Especially as an Early College student, I have felt an enormous pressure to be on top of everything all the time. In the times I felt alone, instead of reaching out to those who truly cared about me, I told myself that I did not need anybody else, and just buried myself in whatever project I was working on to distract myself from everything else. Weber’s observation that the Puritan desire to work hard arose out of psychological loneliness is one I find fascinating, because it is exactly how I responded.
This past summer, I was fortunate enough to traveling, find a job I love, and study at North Carolina’s Governor’s School. But things went off to an awful start. I had fall outs with several friends. A friend I had known since my childhood and helped with schoolwork all year texted me to let me know that he was not inviting me to his birthday party.
I felt alone and was angry at everyone. ‘Why is it that everyone else is so shallow,’ I asked myself. I began reading Ayn Rand’s Atlas Shrugged, her masterpiece philosophical novel. I became drawn to Rand’s philosophy of objectivism, a ruggedly individualistic ideology, which criticizes the idea of service for others.
In Rand’s world, we are all individually motivated, and self-serving by nature. To reject that is to reject the essence of human greatness. Notions of “service to mankind” and “brotherly love,” are inauthentic and grossly over exaggerated if not downright unnecessary. Your personal happiness, your success, is an end, not a mean. The novel recognizes the idea of self-actualization, but nothing further.
For a while, I came to believe that Rand was right. I gave everything I had to my work and writing, and the results were amazing. A play I wrote made it to the National Level of the National History Day Competition, I earned stipends from my internship and presented research in social psychology at the Governor’s School East.
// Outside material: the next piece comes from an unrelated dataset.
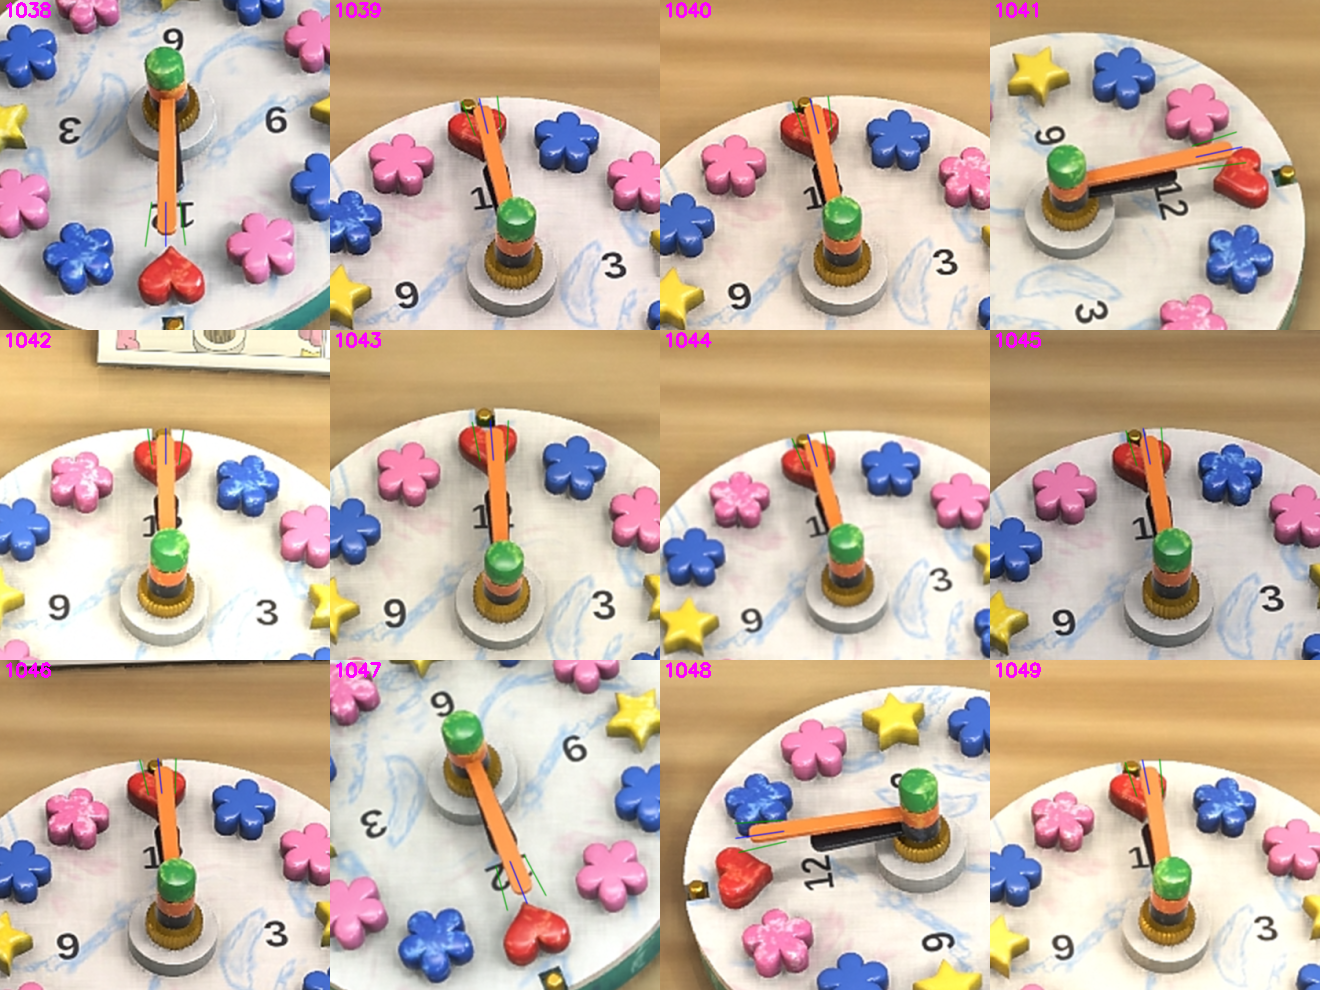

I was happy, and I never imagined that there was anything greater than the feeling of accomplishment. But I was riding on a wave, and eventually the wave burst. Life happened and my old anxieties crept back up again. These past weeks, I have been beating myself up inside for losing focus and falling off my productivity high.
I expressed how I felt to several close friends, and they reminded me that I am valued and loved. I realized that success is not a healthy measuring stick for self-worth because we cannot be successful at all times. Even the most ambitious of us will have times when we fail to live up to our own goals.
In those times, it is important to have a support network of friends to lift you up. So if you are feeling overwhelmed, anxious, or just plain down, do not try to go it alone and do not beat yourself up further. Make time to reconnect with those who matter. No man is an island and your value is not dependent on your money, your GPA, your test scores or anything else. Whatever might happen, just learn from it and keep going. Things do get better.
Stephen • Sep 26, 2018 at 7:56 pm
I’d love to see you read Atlas again. You missed how Rand handled things like loss of motivation, friendship, kindness. Reading her work via the categories we are trained in makes it all too easy to miss the threads of kindness and love for one’s friends that weave through her novels.
There’s a great series of webinars on Atlas which probe the layers in the novel, called “The Atlas Project” on the ARI Youtube channel. Also there are some excellent talks by Gena Gorlin on handling stress, motivation issues, and dealing with oneself benevolently. Have a look!